Kafeteryanın bunaltıcı sıcağında bayılmadan önce kendimi dışarı atabilmiştim. Daisuke-san'ın gelip gelmediğine bakmıyordum bile. Niye gelsin ki? Dışarısı soğuk, ve kafeteryada huzur verici(!) bir sıcaklık var. Benim gibi sıcak yerlerde duramayan birisi olmadığı sürece hiç kimse çıkmazdı bu havada. Ancak ben seviyorum işte bu soğuğu. Karların saçlarımın üstüne düşmesini seviyorum. Ben buyum işte. Soğuktan haz duyan bir insan. Ve benim gibi çok insan olmadığını da biliyorum. Ama bu beni asla değiştirmeyecek. Arkadaş çevrem pek yok, evet. Ama şu karlar bana yetiyor. Her neyse.. Nasılsa anlayamazsınız düşüncelerimi. Anlatmama gerek yok.
Sonunda gölün yanında buldum kendimi. Kar yağışı iyice hızlanmıştı. Karları düşüren meleklerin acelesi vardı heralde. Gölün kıyısına oturdum yavaşça. Elimi buz gibi suya değdiriyor, oluşan dalgaları izliyordum. Ne güzel olurdu tüm insanlar su kadar duru olsa.
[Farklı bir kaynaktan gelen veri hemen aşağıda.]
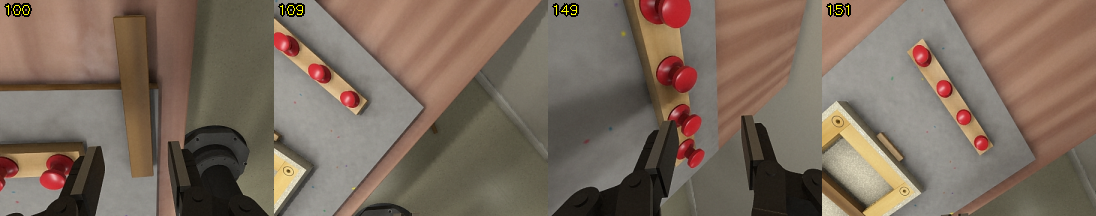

Boşuna gelip çatmasalar, sadece sen onları rahatsız ettiğinde tepki verseler. İmkansız hayallerimden biri daha. Niye uğraşıyorum ki?
Gözlerimi kapatıp arkaya doğru yattım. Karların tenimi uyuşturmasını seviyorum. Ama öyle ki, artık alıştı vücudum sürekli kar altında bulunmaya. Uyuşmuyor bile. Sadece rahatlatıyor. Ama yine de güzel. Gözkapaklarıma doluşan sular ağlıyormuşum gibi bir görüntü oluştursa da, durduk yere ağlayacak biri değilim. O veletlik çağımda kaldı. Ve Roy da bu konunun bahsini açmasa iyi eder.